Primary research from the CI.EMME study demonstrates that from birth, the intestinal tract becomes colonised by many species of bacteria, protozoa, fungi, and viruses. Collectively, these are known as the gut microbiota. In an infant, this microbiota grows and alters in the first few months of life. If the gut microbiota is disrupted from normal growth, it is more likely that the individual will develop health conditions in future, such as Type 1 diabetes, inflammatory bowel disease, and asthma.
Researchers examined stool samples collected from 165 infants at delivery (T0); following hospital discharge (T1, within 2–3 days of birth), or at later stages in those who required intensive care (T2); and at 3 months of age (T3). These samples were stored until processing. In total, 495 samples were collected; of these, 370 were processed and analysed (T0=71; T1=136; T2=13; T3=150). Using genetic profiling, researchers were able to detect a greater number of bacterial species in the T0 cohort than in the T1/T2 or T3 cohort. This suggests that the gut microbiome evolves rapidly in the first 3 months of life.

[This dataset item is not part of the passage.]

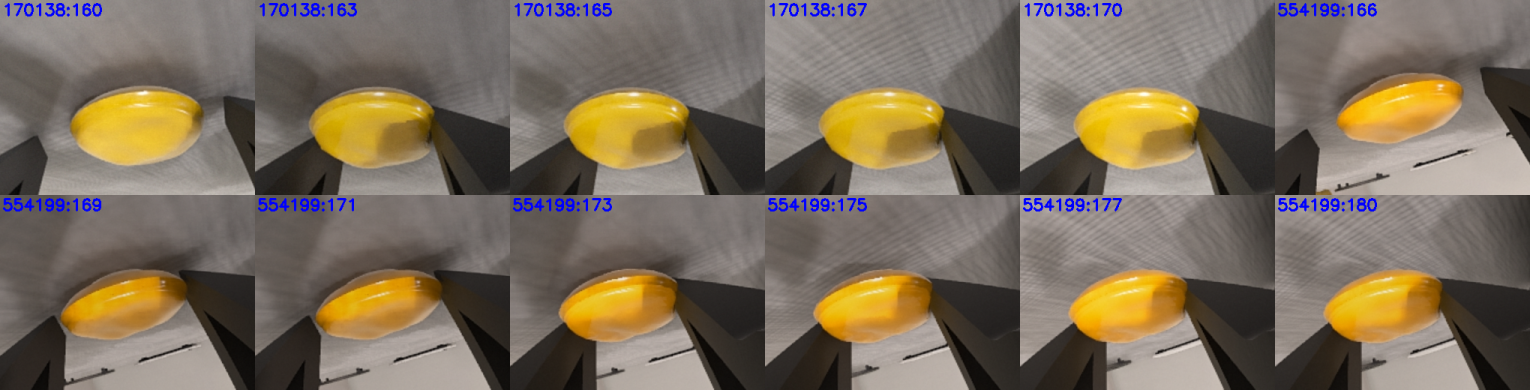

Marked changes over time were detected in some species of bacteria, including Lactobacillaceae (T0), Staphylococcaceae (T1), and Bifidobacteriaceae (T3). A higher proportion of infants born via caesarean section than vaginal delivery had Bifidobacteriaceae in their stool samples at Stage T0 and T3. Other factors were examined, such as breastfeeding and weight at birth, but the time of stool sample collection had the biggest link to bacterial diversity (T0, T1, and T3).
Lead study author Vincenzo Di Pilato, University of Genoa, stated the importance of this research: “Given that the development of the gut microbiota is fundamental to health later in life, it is vital to learn all we can about how this collection of microbes matures.” Di Pilato went on to conclude: “A better knowledge of how the gut microbiota develops from being nearly sterile at birth towards a diverse healthy ecosystem later in life would us to identify unhealthy, or dysbiotic, microbiota. We might then be able to ‘correct’ the bacterial imbalance, and so increase the odds of good health later in life.”